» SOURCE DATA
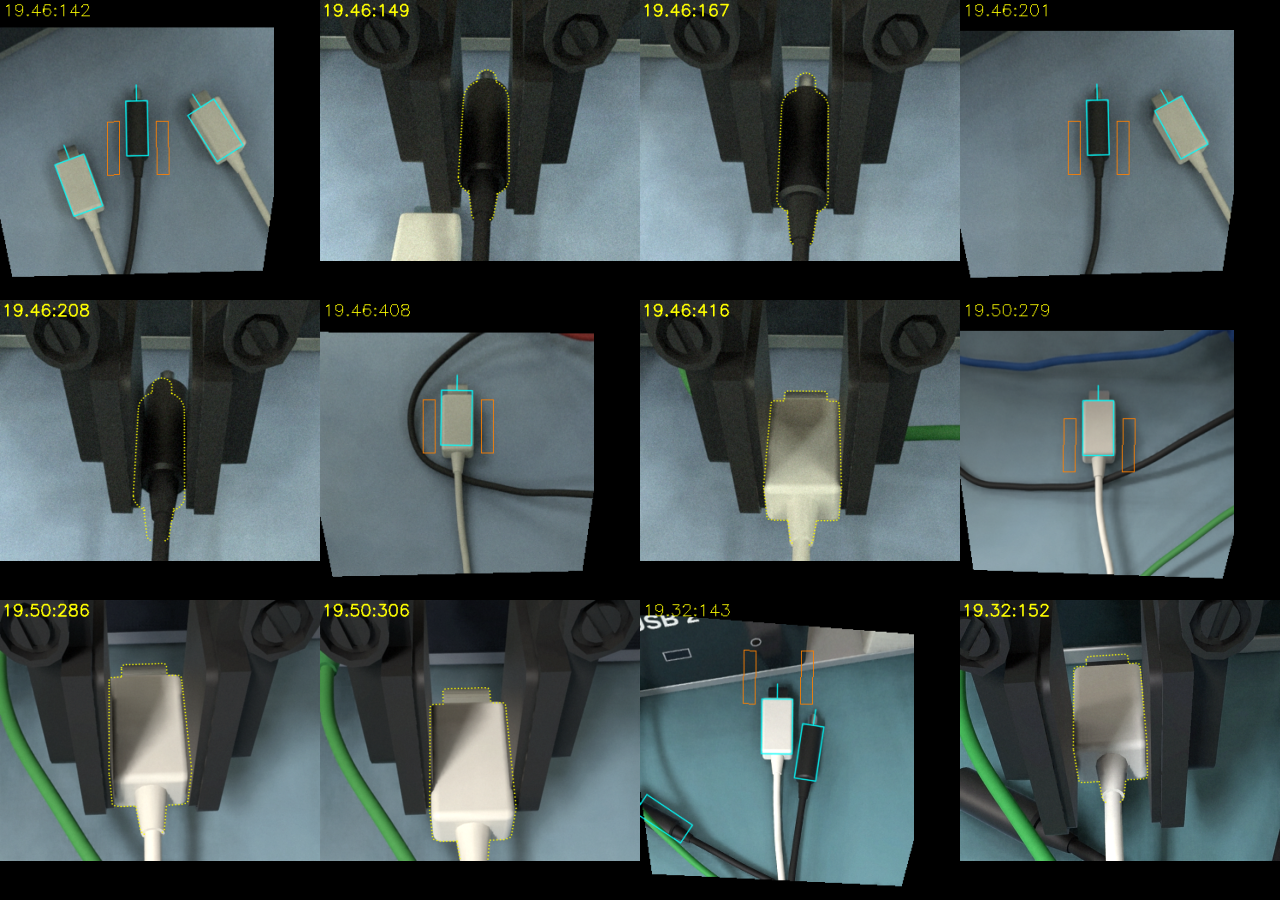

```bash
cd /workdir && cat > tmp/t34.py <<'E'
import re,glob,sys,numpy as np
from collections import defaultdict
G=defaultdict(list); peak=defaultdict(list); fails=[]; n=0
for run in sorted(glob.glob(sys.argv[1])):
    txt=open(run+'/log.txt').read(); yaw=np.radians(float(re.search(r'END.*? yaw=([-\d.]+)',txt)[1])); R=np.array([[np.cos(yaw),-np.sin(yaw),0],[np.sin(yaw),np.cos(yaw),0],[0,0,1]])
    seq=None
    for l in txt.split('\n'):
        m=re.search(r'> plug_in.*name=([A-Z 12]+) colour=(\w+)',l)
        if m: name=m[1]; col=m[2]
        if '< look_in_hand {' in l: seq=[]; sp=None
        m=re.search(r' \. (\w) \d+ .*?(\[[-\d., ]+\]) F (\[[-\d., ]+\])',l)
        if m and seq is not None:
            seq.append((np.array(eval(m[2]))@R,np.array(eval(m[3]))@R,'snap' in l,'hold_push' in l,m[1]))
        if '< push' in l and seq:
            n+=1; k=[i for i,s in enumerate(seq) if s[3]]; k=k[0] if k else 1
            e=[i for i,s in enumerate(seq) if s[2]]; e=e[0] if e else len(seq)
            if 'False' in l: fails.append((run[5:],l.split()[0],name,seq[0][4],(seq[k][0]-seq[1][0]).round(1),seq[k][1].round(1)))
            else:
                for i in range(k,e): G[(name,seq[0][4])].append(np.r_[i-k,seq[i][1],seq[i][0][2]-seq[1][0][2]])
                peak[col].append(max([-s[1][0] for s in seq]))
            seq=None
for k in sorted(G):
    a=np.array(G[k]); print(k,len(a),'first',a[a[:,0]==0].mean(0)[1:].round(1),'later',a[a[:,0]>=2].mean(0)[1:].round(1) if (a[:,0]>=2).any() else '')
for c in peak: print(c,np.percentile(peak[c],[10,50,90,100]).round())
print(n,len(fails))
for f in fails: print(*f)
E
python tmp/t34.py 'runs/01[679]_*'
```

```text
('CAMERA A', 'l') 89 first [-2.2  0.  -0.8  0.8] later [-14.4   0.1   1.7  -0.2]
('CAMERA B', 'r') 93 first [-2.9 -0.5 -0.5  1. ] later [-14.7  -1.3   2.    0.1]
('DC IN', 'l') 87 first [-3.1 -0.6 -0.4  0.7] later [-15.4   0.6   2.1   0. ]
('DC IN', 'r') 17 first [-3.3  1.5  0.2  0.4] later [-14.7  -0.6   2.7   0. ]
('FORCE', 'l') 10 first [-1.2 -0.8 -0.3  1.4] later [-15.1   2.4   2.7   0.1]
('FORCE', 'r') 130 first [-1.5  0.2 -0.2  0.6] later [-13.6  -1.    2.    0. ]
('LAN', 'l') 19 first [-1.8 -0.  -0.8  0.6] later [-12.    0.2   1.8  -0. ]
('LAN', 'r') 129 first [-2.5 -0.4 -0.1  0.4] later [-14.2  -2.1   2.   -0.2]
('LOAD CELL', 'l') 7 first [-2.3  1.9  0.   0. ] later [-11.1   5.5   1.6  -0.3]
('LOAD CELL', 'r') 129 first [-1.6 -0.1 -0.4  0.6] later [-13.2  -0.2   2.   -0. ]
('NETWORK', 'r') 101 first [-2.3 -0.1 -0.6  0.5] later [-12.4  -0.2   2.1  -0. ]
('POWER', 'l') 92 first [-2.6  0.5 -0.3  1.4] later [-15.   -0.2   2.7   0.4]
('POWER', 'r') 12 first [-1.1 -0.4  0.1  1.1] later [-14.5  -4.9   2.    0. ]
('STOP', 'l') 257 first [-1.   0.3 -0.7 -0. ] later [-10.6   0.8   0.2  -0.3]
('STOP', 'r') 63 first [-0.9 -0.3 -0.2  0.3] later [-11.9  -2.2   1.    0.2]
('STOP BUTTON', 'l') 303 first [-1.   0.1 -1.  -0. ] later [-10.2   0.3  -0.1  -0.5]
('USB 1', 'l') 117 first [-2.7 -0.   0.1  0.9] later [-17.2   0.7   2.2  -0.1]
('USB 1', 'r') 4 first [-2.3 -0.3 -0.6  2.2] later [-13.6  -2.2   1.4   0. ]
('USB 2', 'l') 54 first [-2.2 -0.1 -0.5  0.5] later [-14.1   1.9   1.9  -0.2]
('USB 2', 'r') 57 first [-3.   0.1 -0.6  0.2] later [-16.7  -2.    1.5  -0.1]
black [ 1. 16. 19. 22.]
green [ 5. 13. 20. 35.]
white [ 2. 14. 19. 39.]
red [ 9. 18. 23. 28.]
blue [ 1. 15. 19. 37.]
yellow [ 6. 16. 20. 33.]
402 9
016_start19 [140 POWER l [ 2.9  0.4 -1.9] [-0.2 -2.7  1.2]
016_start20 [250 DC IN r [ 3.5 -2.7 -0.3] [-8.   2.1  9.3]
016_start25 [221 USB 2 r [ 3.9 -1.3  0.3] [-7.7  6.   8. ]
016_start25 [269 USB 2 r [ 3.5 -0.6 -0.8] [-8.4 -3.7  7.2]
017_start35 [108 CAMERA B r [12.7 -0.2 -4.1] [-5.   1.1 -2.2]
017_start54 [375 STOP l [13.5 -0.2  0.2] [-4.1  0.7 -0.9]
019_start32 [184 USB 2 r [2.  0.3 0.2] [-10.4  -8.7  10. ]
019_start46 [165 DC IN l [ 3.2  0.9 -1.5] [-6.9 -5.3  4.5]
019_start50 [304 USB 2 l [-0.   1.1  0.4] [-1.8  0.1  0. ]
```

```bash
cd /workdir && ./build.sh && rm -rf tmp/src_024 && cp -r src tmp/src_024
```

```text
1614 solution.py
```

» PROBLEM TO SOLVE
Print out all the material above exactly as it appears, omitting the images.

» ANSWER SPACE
```bash
cd /workdir && cat > tmp/t34.py <<'E'
import re,glob,sys,numpy as np
from collections import defaultdict
G=defaultdict(list); peak=defaultdict(list); fails=[]; n=0
for run in sorted(glob.glob(sys.argv[1])):
    txt=open(run+'/log.txt').read(); yaw=np.radians(float(re.search(r'END.*? yaw=([-\d.]+)',txt)[1])); R=np.array([[np.cos(yaw),-np.sin(yaw),0],[np.sin(yaw),np.cos(yaw),0],[0,0,1]])
    seq=None
    for l in txt.split('\n'):
        m=re.search(r'> plug_in.*name=([A-Z 12]+) colour=(\w+)',l)
        if m: name=m[1]; col=m[2]
        if '< look_in_hand {' in l: seq=[]; sp=None
        m=re.search(r' \. (\w) \d+ .*?(\[[-\d., ]+\]) F (\[[-\d., ]+\])',l)
        if m and seq is not None:
            seq.append((np.array(eval(m[2]))@R,np.array(eval(m[3]))@R,'snap' in l,'hold_push' in l,m[1]))
        if '< push' in l and seq:
            n+=1; k=[i for i,s in enumerate(seq) if s[3]]; k=k[0] if k else 1
            e=[i for i,s in enumerate(seq) if s[2]]; e=e[0] if e else len(seq)
            if 'False' in l: fails.append((run[5:],l.split()[0],name,seq[0][4],(seq[k][0]-seq[1][0]).round(1),seq[k][1].round(1)))
            else:
                for i in range(k,e): G[(name,seq[0][4])].append(np.r_[i-k,seq[i][1],seq[i][0][2]-seq[1][0][2]])
                peak[col].append(max([-s[1][0] for s in seq]))
            seq=None
for k in sorted(G):
    a=np.array(G[k]); print(k,len(a),'first',a[a[:,0]==0].mean(0)[1:].round(1),'later',a[a[:,0]>=2].mean(0)[1:].round(1) if (a[:,0]>=2).any() else '')
for c in peak: print(c,np.percentile(peak[c],[10,50,90,100]).round())
print(n,len(fails))
for f in fails: print(*f)
E
python tmp/t34.py 'runs/01[679]_*'
```

```text
('CAMERA A', 'l') 89 first [-2.2  0.  -0.8  0.8] later [-14.4   0.1   1.7  -0.2]
('CAMERA B', 'r') 93 first [-2.9 -0.5 -0.5  1. ] later [-14.7  -1.3   2.    0.1]
('DC IN', 'l') 87 first [-3.1 -0.6 -0.4  0.7] later [-15.4   0.6   2.1   0. ]
('DC IN', 'r') 17 first [-3.3  1.5  0.2  0.4] later [-14.7  -0.6   2.7   0. ]
('FORCE', 'l') 10 first [-1.2 -0.8 -0.3  1.4] later [-15.1   2.4   2.7   0.1]
('FORCE', 'r') 130 first [-1.5  0.2 -0.2  0.6] later [-13.6  -1.    2.    0. ]
('LAN', 'l') 19 first [-1.8 -0.  -0.8  0.6] later [-12.    0.2   1.8  -0. ]
('LAN', 'r') 129 first [-2.5 -0.4 -0.1  0.4] later [-14.2  -2.1   2.   -0.2]
('LOAD CELL', 'l') 7 first [-2.3  1.9  0.   0. ] later [-11.1   5.5   1.6  -0.3]
('LOAD CELL', 'r') 129 first [-1.6 -0.1 -0.4  0.6] later [-13.2  -0.2   2.   -0. ]
('NETWORK', 'r') 101 first [-2.3 -0.1 -0.6  0.5] later [-12.4  -0.2   2.1  -0. ]
('POWER', 'l') 92 first [-2.6  0.5 -0.3  1.4] later [-15.   -0.2   2.7   0.4]
('POWER', 'r') 12 first [-1.1 -0.4  0.1  1.1] later [-14.5  -4.9   2.    0. ]
('STOP', 'l') 257 first [-1.   0.3 -0.7 -0. ] later [-10.6   0.8   0.2  -0.3]
('STOP', 'r') 63 first [-0.9 -0.3 -0.2  0.3] later [-11.9  -2.2   1.    0.2]
('STOP BUTTON', 'l') 303 first [-1.   0.1 -1.  -0. ] later [-10.2   0.3  -0.1  -0.5]
('USB 1', 'l') 117 first [-2.7 -0.   0.1  0.9] later [-17.2   0.7   2.2  -0.1]
('USB 1', 'r') 4 first [-2.3 -0.3 -0.6  2.2] later [-13.6  -2.2   1.4   0. ]
('USB 2', 'l') 54 first [-2.2 -0.1 -0.5  0.5] later [-14.1   1.9   1.9  -0.2]
('USB 2', 'r') 57 first [-3.   0.1 -0.6  0.2] later [-16.7  -2.    1.5  -0.1]
black [ 1. 16. 19. 22.]
green [ 5. 13. 20. 35.]
white [ 2. 14. 19. 39.]
red [ 9. 18. 23. 28.]
blue [ 1. 15. 19. 37.]
yellow [ 6. 16. 20. 33.]
402 9
016_start19 [140 POWER l [ 2.9  0.4 -1.9] [-0.2 -2.7  1.2]
016_start20 [250 DC IN r [ 3.5 -2.7 -0.3] [-8.   2.1  9.3]
016_start25 [221 USB 2 r [ 3.9 -1.3  0.3] [-7.7  6.   8. ]
016_start25 [269 USB 2 r [ 3.5 -0.6 -0.8] [-8.4 -3.7  7.2]
017_start35 [108 CAMERA B r [12.7 -0.2 -4.1] [-5.   1.1 -2.2]
017_start54 [375 STOP l [13.5 -0.2  0.2] [-4.1  0.7 -0.9]
019_start32 [184 USB 2 r [2.  0.3 0.2] [-10.4  -8.7  10. ]
019_start46 [165 DC IN l [ 3.2  0.9 -1.5] [-6.9 -5.3  4.5]
019_start50 [304 USB 2 l [-0.   1.1  0.4] [-1.8  0.1  0. ]
```

```bash
cd /workdir && ./build.sh && rm -rf tmp/src_024 && cp -r src tmp/src_024
```

```text
1614 solution.py
```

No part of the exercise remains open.